The two outcomes assessed: Objective and subjective are comparable between the Altis and the Supris groups. Objectively, there was a success rate of 90.6% for patients having an Altis and 89.3% for patients having a Supris. Of the 32 patients undergoing a Supris procedure, seven patients had failed a previous SIMS treatment for SUI. The failure rates for those SIMS ranged from 3 months to 6 years. All seven of these patients had negative cough tests at urodynamics at the 6-week mark. The subjective outcome was similar between the two groups 84.1% for Altis and 82.4% for Supris rated a ≥ 7/10 in a Likert scale on a questionnaire at their follow-up.

These results are similar to a 2014 systematic review and meta-analysis by Mostafa et al. who assessed SIMS versus SMUS in the surgical management of SUI [15]. Their meta-analysis found no RCTs evaluating the Altis sling at the time of publication but grouped its efficacy and safety with other SIMS such as the Ajust and TFS. Their analysis concluded that there was no evidence of significant difference in subjective or objective cure between SIMS and SMUS.

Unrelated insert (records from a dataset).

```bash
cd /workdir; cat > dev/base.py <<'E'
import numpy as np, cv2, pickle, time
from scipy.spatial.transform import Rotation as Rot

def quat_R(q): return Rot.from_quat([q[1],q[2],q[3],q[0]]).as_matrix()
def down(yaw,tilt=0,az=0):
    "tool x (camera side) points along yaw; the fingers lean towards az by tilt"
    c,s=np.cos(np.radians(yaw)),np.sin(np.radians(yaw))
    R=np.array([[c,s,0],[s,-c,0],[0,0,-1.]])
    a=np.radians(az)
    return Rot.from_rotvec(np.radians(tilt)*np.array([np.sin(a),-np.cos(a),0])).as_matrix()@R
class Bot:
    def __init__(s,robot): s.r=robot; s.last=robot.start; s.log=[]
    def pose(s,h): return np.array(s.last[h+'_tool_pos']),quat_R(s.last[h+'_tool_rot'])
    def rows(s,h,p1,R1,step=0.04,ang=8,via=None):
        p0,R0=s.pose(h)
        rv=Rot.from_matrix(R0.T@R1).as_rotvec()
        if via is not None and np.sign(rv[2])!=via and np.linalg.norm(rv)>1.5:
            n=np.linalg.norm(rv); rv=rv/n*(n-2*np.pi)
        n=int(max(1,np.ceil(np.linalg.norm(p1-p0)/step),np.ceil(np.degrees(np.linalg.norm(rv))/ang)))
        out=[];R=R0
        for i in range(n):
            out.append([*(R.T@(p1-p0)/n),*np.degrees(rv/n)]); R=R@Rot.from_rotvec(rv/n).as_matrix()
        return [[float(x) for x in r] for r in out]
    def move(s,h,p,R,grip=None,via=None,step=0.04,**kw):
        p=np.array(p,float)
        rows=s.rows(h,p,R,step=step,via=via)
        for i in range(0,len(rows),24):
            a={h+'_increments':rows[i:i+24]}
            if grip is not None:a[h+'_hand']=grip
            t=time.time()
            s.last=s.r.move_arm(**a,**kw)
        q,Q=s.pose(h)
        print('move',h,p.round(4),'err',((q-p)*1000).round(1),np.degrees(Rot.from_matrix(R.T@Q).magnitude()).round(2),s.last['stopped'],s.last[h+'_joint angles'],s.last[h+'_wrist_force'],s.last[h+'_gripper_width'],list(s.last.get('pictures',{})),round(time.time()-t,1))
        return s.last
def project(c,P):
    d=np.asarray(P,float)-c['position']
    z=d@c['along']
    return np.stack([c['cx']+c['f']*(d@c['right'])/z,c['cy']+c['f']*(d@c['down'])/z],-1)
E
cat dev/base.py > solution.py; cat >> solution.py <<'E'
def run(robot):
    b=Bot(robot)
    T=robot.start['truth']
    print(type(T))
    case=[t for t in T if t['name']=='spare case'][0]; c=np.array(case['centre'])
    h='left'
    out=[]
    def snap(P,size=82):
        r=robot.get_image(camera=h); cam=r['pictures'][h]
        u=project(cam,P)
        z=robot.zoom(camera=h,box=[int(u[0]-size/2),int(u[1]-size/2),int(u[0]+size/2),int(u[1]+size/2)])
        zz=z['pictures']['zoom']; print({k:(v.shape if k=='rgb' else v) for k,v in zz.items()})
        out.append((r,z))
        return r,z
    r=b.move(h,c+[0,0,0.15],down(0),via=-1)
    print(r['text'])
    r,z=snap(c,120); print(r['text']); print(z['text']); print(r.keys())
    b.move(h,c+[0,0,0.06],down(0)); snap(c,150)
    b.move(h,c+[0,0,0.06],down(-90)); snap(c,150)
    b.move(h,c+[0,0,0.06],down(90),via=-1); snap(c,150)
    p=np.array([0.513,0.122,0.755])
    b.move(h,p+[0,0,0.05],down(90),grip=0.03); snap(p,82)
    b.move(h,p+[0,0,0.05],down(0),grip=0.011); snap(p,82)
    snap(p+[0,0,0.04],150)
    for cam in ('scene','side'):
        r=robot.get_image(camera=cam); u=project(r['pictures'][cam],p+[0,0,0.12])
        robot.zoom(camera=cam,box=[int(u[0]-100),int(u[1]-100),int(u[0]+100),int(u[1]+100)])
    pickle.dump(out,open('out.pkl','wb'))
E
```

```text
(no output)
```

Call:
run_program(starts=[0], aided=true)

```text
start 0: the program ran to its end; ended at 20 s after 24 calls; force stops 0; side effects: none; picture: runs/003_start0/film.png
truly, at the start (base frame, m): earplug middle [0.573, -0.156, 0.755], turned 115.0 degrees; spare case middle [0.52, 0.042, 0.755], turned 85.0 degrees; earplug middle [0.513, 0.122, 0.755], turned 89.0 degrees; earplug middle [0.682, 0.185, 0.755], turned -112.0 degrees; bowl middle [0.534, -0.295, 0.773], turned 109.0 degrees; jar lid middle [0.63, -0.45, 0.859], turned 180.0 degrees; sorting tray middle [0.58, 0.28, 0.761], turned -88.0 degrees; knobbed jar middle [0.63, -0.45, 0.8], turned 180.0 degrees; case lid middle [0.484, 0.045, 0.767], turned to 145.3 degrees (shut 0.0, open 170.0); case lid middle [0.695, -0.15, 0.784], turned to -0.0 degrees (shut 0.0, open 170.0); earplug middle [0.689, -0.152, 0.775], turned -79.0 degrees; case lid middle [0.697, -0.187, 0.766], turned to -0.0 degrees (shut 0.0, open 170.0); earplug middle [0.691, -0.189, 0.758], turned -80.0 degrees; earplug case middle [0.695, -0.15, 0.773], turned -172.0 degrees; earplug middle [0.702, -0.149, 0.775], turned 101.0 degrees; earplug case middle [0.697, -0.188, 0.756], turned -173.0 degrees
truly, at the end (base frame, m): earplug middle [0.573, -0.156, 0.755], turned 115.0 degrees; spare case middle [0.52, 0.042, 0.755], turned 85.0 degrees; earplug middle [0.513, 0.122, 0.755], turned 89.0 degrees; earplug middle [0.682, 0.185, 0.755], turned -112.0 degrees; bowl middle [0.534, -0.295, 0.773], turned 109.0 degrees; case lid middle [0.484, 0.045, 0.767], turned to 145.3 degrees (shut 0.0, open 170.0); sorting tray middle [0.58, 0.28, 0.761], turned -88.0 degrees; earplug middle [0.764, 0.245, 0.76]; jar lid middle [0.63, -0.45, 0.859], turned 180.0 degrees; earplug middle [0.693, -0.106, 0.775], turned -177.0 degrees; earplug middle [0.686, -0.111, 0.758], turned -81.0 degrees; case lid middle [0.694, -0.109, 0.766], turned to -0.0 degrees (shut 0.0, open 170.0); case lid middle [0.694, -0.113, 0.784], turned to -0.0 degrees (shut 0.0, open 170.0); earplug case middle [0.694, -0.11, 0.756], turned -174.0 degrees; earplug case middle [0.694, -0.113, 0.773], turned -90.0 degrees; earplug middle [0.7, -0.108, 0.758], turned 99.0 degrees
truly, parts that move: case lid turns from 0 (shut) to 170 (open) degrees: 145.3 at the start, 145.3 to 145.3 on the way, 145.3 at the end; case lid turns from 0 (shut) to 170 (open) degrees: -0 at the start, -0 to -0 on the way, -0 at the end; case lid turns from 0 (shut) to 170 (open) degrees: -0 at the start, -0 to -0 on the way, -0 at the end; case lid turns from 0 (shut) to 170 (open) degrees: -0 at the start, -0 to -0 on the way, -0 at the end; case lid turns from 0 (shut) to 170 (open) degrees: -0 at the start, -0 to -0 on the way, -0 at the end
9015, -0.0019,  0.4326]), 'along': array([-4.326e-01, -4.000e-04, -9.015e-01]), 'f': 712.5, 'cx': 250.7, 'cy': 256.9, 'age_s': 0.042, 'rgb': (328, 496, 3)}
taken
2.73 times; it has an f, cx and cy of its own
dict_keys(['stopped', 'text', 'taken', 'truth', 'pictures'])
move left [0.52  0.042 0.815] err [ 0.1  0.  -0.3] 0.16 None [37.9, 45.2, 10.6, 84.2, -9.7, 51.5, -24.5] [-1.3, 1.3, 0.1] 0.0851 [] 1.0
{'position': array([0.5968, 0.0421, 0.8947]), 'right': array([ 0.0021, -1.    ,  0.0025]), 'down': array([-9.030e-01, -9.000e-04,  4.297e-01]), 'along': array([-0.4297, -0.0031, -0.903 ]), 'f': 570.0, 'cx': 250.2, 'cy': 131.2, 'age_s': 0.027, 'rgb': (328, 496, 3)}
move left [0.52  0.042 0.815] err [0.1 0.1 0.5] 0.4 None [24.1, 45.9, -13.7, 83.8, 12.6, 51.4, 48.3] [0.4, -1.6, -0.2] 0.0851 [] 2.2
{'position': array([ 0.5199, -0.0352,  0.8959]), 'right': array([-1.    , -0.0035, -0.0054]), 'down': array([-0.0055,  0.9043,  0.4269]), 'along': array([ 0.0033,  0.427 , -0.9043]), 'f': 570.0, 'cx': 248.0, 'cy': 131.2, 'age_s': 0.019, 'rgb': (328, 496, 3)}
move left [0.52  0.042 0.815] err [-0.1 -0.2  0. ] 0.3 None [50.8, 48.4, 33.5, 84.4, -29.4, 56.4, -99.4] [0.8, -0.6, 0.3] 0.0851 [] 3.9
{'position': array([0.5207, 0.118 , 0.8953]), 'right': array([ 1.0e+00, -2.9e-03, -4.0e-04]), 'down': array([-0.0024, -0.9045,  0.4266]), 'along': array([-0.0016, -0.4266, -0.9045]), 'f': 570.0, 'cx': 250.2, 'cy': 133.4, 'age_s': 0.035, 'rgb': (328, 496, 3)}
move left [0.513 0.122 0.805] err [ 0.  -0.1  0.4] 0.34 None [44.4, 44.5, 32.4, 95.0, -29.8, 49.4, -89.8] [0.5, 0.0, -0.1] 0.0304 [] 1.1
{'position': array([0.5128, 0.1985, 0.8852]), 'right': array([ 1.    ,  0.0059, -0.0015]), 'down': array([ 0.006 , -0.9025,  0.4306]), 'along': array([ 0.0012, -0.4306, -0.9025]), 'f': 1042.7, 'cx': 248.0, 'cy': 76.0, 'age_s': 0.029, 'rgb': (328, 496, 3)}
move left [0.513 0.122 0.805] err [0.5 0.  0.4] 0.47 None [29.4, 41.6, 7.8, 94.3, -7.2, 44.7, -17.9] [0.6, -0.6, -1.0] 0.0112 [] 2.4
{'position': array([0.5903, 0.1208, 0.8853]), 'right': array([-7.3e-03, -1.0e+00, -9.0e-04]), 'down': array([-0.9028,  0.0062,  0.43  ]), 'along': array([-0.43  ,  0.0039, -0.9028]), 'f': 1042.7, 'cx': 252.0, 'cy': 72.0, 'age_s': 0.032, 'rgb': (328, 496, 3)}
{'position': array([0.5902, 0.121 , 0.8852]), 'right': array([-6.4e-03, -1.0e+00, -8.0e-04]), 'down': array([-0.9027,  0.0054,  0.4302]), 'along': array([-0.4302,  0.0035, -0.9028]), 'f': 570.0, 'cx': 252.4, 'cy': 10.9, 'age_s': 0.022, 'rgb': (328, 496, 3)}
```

Some limitations should be noted in this audit. First, the number of cases across both the Altis and the Supris slings is low. This makes trends difficult to identify and none of the comparison data was statistically significant. The reason the Supris sling numbers are low is because at this unit it is used as a second-line treatment. This is evident by the fact that 7 of the 32 women (21.8%) undergoing a Supris procedure had a previously failed Altis procedure.

Our study suggests that SIMS may be as effective as retropubic slings with lower complications. In addition, it may be easier to teach trainees.